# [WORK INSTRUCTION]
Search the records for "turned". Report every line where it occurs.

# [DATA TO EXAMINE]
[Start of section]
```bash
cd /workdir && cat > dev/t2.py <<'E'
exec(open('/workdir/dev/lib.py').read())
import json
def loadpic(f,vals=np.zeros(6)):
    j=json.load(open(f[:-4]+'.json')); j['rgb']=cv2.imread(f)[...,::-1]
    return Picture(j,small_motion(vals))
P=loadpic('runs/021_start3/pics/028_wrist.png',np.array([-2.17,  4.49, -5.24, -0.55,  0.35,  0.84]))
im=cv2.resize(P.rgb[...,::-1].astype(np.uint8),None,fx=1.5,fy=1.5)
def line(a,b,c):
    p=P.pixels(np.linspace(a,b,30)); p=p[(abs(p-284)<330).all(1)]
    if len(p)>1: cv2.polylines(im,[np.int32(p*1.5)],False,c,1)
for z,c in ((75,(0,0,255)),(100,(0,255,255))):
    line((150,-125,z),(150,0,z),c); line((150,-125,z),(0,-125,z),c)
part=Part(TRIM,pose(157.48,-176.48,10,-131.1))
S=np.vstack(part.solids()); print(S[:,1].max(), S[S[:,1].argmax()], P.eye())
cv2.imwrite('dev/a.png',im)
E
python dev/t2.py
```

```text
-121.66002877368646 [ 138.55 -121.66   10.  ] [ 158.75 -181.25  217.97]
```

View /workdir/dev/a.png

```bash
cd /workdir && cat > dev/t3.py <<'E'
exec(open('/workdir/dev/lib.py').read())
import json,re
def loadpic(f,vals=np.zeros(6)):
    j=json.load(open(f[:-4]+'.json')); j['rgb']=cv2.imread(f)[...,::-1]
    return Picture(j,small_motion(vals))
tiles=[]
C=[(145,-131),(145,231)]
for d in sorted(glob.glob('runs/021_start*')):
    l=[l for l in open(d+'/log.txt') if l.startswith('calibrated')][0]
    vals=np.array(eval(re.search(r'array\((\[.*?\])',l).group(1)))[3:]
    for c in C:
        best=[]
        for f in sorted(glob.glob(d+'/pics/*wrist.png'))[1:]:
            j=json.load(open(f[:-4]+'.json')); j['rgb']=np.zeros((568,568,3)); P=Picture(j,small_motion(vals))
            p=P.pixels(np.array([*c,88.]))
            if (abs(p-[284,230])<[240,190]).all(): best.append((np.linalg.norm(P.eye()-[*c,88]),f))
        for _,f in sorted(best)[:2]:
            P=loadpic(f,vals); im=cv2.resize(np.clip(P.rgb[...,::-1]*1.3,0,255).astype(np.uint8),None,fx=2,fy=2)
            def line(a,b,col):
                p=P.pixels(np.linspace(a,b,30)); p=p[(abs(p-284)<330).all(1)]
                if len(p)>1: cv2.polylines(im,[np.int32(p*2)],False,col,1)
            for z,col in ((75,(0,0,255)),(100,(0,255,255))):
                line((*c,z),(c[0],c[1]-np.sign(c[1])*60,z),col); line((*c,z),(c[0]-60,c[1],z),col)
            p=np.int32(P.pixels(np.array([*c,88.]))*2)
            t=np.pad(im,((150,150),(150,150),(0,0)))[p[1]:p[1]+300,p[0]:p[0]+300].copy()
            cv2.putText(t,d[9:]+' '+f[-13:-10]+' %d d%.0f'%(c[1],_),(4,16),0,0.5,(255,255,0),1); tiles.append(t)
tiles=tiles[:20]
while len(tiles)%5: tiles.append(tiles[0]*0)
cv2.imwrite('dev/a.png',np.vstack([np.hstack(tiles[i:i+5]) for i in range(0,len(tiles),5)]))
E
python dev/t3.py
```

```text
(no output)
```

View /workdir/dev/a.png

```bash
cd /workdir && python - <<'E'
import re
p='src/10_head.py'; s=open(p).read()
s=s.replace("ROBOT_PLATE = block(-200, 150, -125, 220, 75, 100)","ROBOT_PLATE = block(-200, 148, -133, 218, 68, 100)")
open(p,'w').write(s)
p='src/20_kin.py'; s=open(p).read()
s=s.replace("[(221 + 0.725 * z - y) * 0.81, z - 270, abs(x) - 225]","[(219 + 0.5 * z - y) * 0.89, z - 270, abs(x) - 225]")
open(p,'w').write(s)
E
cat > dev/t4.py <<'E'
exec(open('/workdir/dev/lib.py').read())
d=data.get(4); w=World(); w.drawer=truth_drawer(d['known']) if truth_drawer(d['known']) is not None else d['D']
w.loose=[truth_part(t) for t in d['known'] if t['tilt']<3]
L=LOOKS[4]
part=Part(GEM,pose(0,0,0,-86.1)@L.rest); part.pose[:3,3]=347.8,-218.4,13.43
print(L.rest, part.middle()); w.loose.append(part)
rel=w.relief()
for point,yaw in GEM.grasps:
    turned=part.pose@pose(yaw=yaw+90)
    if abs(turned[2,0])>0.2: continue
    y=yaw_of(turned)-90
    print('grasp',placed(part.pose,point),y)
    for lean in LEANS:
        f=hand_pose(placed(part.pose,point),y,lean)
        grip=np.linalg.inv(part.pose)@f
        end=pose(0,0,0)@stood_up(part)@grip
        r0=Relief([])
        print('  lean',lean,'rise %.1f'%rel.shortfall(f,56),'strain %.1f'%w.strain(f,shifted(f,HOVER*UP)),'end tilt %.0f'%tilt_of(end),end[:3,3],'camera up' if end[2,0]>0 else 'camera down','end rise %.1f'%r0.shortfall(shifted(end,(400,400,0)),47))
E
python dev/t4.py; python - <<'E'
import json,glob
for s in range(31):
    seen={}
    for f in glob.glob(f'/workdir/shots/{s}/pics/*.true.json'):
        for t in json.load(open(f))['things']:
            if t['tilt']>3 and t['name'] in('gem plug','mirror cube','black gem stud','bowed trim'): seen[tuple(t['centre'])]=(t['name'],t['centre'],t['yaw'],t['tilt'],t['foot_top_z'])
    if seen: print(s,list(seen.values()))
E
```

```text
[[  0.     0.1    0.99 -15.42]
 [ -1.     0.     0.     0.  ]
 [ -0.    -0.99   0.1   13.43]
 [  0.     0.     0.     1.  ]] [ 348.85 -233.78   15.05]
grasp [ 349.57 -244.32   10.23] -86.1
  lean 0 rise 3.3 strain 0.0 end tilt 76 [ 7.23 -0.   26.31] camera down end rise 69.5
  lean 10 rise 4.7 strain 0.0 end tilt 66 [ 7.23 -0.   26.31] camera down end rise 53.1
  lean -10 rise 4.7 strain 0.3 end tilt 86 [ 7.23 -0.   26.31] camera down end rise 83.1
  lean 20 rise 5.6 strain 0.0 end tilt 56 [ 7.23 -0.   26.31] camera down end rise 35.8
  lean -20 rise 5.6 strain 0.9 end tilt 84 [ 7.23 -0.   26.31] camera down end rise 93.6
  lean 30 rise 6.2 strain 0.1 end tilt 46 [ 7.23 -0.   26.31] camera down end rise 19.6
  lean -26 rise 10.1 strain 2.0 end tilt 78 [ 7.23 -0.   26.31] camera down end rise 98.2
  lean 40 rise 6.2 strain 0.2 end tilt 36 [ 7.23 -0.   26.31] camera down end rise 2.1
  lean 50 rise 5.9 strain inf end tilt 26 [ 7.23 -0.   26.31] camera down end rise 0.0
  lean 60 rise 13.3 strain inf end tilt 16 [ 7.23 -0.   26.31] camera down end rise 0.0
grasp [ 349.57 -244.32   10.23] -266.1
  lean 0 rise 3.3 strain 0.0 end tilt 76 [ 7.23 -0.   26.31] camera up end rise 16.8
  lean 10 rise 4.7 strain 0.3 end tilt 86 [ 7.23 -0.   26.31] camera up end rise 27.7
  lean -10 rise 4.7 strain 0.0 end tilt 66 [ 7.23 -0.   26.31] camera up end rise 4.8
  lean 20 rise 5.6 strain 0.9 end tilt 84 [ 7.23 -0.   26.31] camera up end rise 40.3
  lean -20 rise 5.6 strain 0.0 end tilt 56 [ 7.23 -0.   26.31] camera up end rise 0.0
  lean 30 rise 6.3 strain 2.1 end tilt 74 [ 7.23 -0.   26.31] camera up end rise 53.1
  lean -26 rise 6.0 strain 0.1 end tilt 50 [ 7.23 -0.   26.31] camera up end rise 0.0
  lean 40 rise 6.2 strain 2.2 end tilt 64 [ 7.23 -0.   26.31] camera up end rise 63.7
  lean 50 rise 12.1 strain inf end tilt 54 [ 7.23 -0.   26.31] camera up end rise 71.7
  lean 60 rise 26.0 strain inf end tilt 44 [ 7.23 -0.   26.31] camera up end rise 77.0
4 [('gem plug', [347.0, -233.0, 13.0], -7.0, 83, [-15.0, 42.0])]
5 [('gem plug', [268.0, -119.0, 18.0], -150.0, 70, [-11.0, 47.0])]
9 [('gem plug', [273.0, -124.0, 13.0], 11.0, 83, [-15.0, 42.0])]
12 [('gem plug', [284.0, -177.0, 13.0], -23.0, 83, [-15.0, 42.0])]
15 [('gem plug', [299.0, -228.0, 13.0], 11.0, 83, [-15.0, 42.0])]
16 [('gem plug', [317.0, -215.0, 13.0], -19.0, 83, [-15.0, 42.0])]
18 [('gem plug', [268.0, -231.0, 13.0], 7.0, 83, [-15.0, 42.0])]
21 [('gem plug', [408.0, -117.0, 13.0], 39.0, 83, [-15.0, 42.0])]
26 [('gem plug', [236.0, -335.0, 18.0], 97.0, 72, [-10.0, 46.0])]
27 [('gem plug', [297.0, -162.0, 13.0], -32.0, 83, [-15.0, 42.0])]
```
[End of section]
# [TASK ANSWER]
    turned=part.pose@pose(yaw=yaw+90)
    if abs(turned[2,0])>0.2: continue
    y=yaw_of(turned)-90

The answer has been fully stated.